Israël a été bâti par les pionniers ashkenazim puis a intégré du mieux possible des vagues de sefaradim pauvres et pas éduqués : voici l’histoire officielle de l’état juif.
J’ai lu cette semaine deux ouvrages de Matti Friedman qui éclairent d’un jour nouveau cette alyah séfarade trop souvent dénigrée. Pour moi, tunisienne et donc séfarade assumée et fière de l’être, c’était une lecture attendue depuis bien longtemps.
Espions de nulle part
Le premier, « Espions de nulle part », raconte l’histoire de quatre de ces « juifs arabes », qui, lors de leur arrivée en Israël furent recrutés par le Palmach pour former la « section arabe ». Leur rôle : s’infiltrer dans les pays arabes, et c’est pour cela qu’on les surnommait mista’arvim, « ceux qui passent pour des Arabes ».

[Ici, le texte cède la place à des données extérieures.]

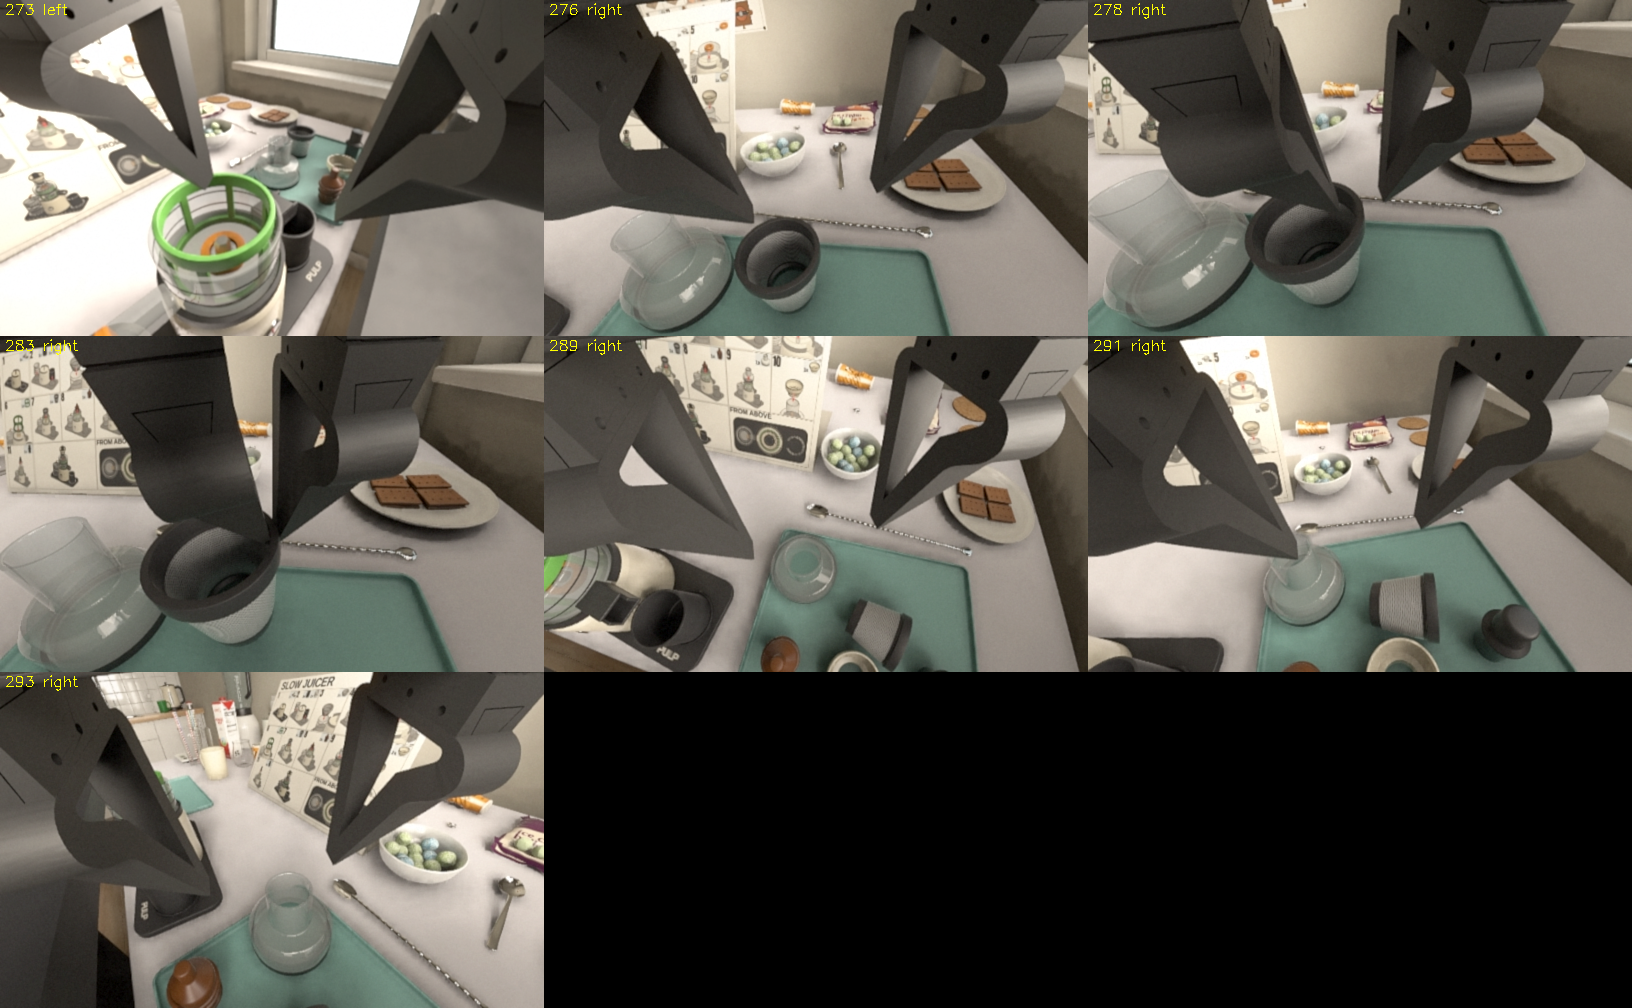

Plutôt que de vous en dire davantage sur ce livre, je préfère vous citer un passage qui me paraît résumer son intérêt : « L’Etat qui est devenu le pays des espions et de leurs descendants, et aussi le mien, paie encore aujourd’hui le prix de l’erreur commise à sa création, peut-être la plus grave – il a repoussé les juifs orientaux en marge de la société et de l’histoire nationale. Les gens qui ont entrepris de forger un état juif au Moyen Orient auraient dû comprendre que les juifs de la région étaient un atout précieux et pas seulement dans le domaine du renseignement. Les nouveaux venus auraient pu être invités à devenir des partenaires à part entière dans la création de cette société inédite mais ce ne fut pas le cas ». L’auteur développe longuement cette idée en conclusion de son ouvrage, et revient sur la gravité des erreurs de jugement qui ont pesé et pèsent encore sur les juifs séfarades.
Le codex d’Alep
C’est pour cela que dès que j’ai fermé ce livre, j’ ai immédiatement démarré la lecture de l’autre ouvrage de Matti Friedman, « Le codex d’Alep« .
Le fil conducteur de l’histoire est celle de ce fameux codex, nommé aussi « La Couronne » et de ses tribulations, en terre d’Israël. Construit comme un thriller, il ne tolère pas qu’on en dévoile l’histoire à proprement parler, mais il faut au contraire parler de ce qu’il dévoile en arrière plan : le pillage du patrimoine religieux et culturel des juifs d’orient arrivés en Israël. On les trouvait arriérés, mais on savait la valeur immense de leurs objets de cultes qui avaient fait le voyage avec eux. Et c’est pour cela que leurs biens leur ont été dérobés en toute impunité en Israël, pour des musées, ou pour des collections personnelles. Ainsi en marge de son enquête, Matti Friedman évoque rapidement le cas des yéménites : « Ces juifs laissèrent tout derrière eux mais pas leurs livres. Pour la plupart il s’agit de codex et de rouleaux manuscrits. Beaucoup d’un âge respectable. Au camp on demande aux yéménites de les déposer auprès des employés qui les expédieront en Israël par voie maritime. Or de nombreux membres de cette communauté n’ont plus jamais revu les ouvrages qu’ils possédaient. » Spoliation organisée par les autorités et toutes les réclamations ont bien sur été vaines.
Alors pour vous confirmer dans votre idée que quelque chose a foiré, lisez ces deux livres, écrits par un ashkenaze pur jus à qui je tire mon chapeau!!